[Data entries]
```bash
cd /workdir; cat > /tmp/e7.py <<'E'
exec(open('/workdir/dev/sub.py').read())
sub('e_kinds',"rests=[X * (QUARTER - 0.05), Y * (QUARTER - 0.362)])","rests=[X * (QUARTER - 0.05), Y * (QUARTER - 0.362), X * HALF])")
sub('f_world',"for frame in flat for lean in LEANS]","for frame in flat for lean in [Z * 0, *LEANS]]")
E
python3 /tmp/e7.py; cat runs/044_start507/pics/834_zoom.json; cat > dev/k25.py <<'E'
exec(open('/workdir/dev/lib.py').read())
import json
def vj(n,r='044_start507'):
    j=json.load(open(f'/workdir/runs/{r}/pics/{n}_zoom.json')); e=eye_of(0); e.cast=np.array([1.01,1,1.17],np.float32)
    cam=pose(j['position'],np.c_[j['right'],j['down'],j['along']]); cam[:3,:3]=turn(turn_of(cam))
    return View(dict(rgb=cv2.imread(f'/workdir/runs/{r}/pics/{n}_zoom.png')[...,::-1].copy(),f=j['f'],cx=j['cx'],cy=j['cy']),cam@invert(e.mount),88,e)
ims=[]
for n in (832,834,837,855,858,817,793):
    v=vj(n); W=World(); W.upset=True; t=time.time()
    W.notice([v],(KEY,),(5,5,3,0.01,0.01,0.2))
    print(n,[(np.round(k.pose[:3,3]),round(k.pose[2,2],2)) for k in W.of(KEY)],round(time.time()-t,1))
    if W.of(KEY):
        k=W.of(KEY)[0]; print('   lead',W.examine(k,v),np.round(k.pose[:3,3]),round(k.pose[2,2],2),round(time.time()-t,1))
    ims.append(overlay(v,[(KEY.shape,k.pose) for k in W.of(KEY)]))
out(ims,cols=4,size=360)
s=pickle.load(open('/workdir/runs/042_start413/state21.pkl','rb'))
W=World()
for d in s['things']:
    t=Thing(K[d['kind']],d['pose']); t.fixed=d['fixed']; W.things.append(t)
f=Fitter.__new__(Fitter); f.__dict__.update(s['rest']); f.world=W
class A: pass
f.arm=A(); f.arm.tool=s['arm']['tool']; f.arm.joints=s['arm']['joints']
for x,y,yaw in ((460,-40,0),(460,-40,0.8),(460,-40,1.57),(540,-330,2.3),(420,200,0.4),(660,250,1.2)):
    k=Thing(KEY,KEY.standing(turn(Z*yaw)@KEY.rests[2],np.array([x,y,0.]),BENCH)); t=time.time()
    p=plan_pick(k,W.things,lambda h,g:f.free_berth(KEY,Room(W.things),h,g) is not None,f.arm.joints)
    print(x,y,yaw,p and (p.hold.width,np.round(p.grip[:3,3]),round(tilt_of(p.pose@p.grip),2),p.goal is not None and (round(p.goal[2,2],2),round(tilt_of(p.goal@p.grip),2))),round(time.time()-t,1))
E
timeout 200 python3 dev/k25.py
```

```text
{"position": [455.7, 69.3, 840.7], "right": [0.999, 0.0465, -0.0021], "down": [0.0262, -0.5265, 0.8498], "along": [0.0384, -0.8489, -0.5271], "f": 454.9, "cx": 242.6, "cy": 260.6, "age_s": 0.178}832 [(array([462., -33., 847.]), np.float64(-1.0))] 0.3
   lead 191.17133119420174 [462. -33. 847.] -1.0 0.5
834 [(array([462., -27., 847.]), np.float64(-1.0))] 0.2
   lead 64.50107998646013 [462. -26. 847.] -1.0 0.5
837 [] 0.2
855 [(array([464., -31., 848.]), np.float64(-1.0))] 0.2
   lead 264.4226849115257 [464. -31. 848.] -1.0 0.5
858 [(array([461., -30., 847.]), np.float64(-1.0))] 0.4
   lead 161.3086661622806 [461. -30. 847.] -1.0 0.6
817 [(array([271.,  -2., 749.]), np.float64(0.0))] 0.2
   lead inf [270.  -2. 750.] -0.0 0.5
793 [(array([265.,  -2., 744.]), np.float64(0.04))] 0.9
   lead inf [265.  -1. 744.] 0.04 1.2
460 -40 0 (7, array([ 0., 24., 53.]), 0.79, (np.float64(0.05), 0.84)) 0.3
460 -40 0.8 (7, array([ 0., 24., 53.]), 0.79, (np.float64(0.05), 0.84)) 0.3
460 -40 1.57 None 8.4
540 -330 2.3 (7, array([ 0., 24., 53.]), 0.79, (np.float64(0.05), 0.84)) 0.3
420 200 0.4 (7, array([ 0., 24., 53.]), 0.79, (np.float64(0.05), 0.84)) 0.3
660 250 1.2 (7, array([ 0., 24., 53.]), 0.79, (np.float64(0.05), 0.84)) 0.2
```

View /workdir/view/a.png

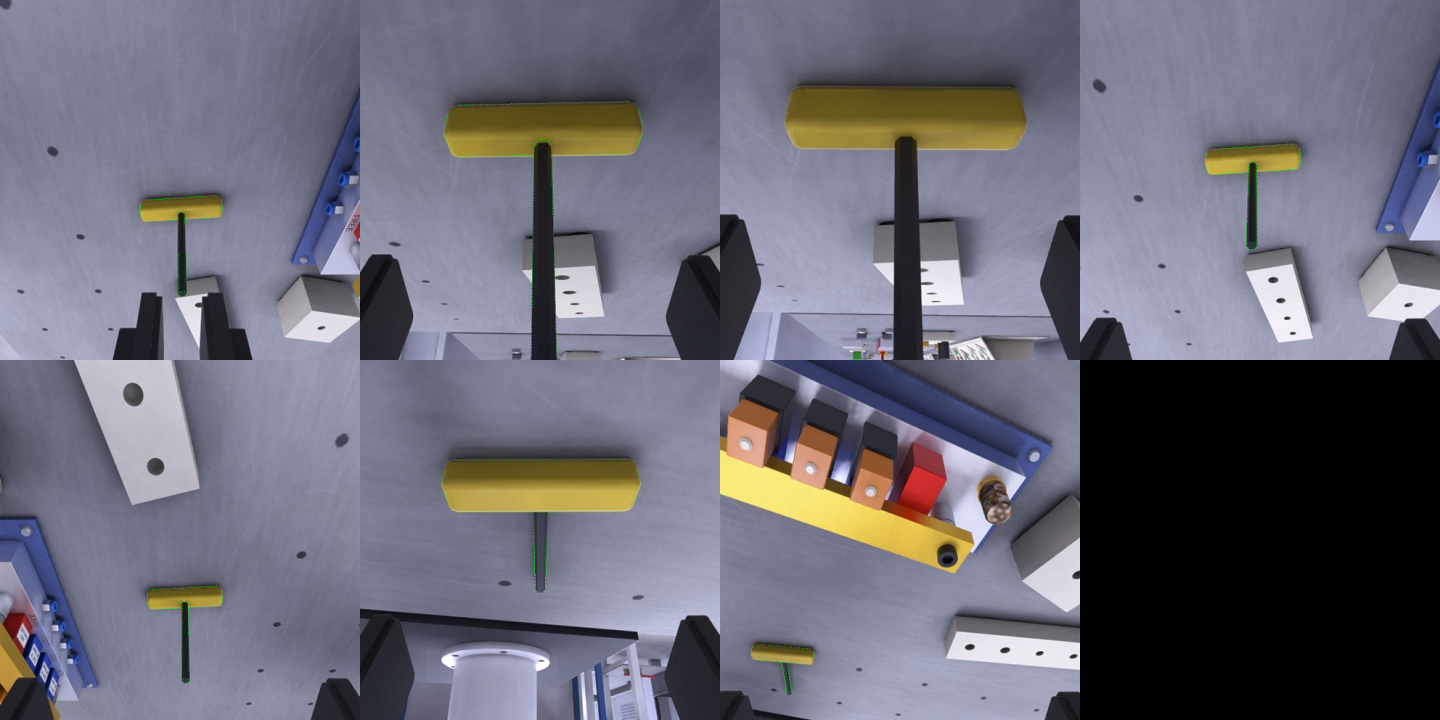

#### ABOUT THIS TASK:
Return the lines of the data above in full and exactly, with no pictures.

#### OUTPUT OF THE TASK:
```bash
cd /workdir; cat > /tmp/e7.py <<'E'
exec(open('/workdir/dev/sub.py').read())
sub('e_kinds',"rests=[X * (QUARTER - 0.05), Y * (QUARTER - 0.362)])","rests=[X * (QUARTER - 0.05), Y * (QUARTER - 0.362), X * HALF])")
sub('f_world',"for frame in flat for lean in LEANS]","for frame in flat for lean in [Z * 0, *LEANS]]")
E
python3 /tmp/e7.py; cat runs/044_start507/pics/834_zoom.json; cat > dev/k25.py <<'E'
exec(open('/workdir/dev/lib.py').read())
import json
def vj(n,r='044_start507'):
    j=json.load(open(f'/workdir/runs/{r}/pics/{n}_zoom.json')); e=eye_of(0); e.cast=np.array([1.01,1,1.17],np.float32)
    cam=pose(j['position'],np.c_[j['right'],j['down'],j['along']]); cam[:3,:3]=turn(turn_of(cam))
    return View(dict(rgb=cv2.imread(f'/workdir/runs/{r}/pics/{n}_zoom.png')[...,::-1].copy(),f=j['f'],cx=j['cx'],cy=j['cy']),cam@invert(e.mount),88,e)
ims=[]
for n in (832,834,837,855,858,817,793):
    v=vj(n); W=World(); W.upset=True; t=time.time()
    W.notice([v],(KEY,),(5,5,3,0.01,0.01,0.2))
    print(n,[(np.round(k.pose[:3,3]),round(k.pose[2,2],2)) for k in W.of(KEY)],round(time.time()-t,1))
    if W.of(KEY):
        k=W.of(KEY)[0]; print('   lead',W.examine(k,v),np.round(k.pose[:3,3]),round(k.pose[2,2],2),round(time.time()-t,1))
    ims.append(overlay(v,[(KEY.shape,k.pose) for k in W.of(KEY)]))
out(ims,cols=4,size=360)
s=pickle.load(open('/workdir/runs/042_start413/state21.pkl','rb'))
W=World()
for d in s['things']:
    t=Thing(K[d['kind']],d['pose']); t.fixed=d['fixed']; W.things.append(t)
f=Fitter.__new__(Fitter); f.__dict__.update(s['rest']); f.world=W
class A: pass
f.arm=A(); f.arm.tool=s['arm']['tool']; f.arm.joints=s['arm']['joints']
for x,y,yaw in ((460,-40,0),(460,-40,0.8),(460,-40,1.57),(540,-330,2.3),(420,200,0.4),(660,250,1.2)):
    k=Thing(KEY,KEY.standing(turn(Z*yaw)@KEY.rests[2],np.array([x,y,0.]),BENCH)); t=time.time()
    p=plan_pick(k,W.things,lambda h,g:f.free_berth(KEY,Room(W.things),h,g) is not None,f.arm.joints)
    print(x,y,yaw,p and (p.hold.width,np.round(p.grip[:3,3]),round(tilt_of(p.pose@p.grip),2),p.goal is not None and (round(p.goal[2,2],2),round(tilt_of(p.goal@p.grip),2))),round(time.time()-t,1))
E
timeout 200 python3 dev/k25.py
```

```text
{"position": [455.7, 69.3, 840.7], "right": [0.999, 0.0465, -0.0021], "down": [0.0262, -0.5265, 0.8498], "along": [0.0384, -0.8489, -0.5271], "f": 454.9, "cx": 242.6, "cy": 260.6, "age_s": 0.178}832 [(array([462., -33., 847.]), np.float64(-1.0))] 0.3
   lead 191.17133119420174 [462. -33. 847.] -1.0 0.5
834 [(array([462., -27., 847.]), np.float64(-1.0))] 0.2
   lead 64.50107998646013 [462. -26. 847.] -1.0 0.5
837 [] 0.2
855 [(array([464., -31., 848.]), np.float64(-1.0))] 0.2
   lead 264.4226849115257 [464. -31. 848.] -1.0 0.5
858 [(array([461., -30., 847.]), np.float64(-1.0))] 0.4
   lead 161.3086661622806 [461. -30. 847.] -1.0 0.6
817 [(array([271.,  -2., 749.]), np.float64(0.0))] 0.2
   lead inf [270.  -2. 750.] -0.0 0.5
793 [(array([265.,  -2., 744.]), np.float64(0.04))] 0.9
   lead inf [265.  -1. 744.] 0.04 1.2
460 -40 0 (7, array([ 0., 24., 53.]), 0.79, (np.float64(0.05), 0.84)) 0.3
460 -40 0.8 (7, array([ 0., 24., 53.]), 0.79, (np.float64(0.05), 0.84)) 0.3
460 -40 1.57 None 8.4
540 -330 2.3 (7, array([ 0., 24., 53.]), 0.79, (np.float64(0.05), 0.84)) 0.3
420 200 0.4 (7, array([ 0., 24., 53.]), 0.79, (np.float64(0.05), 0.84)) 0.3
660 250 1.2 (7, array([ 0., 24., 53.]), 0.79, (np.float64(0.05), 0.84)) 0.2
```

View /workdir/view/a.png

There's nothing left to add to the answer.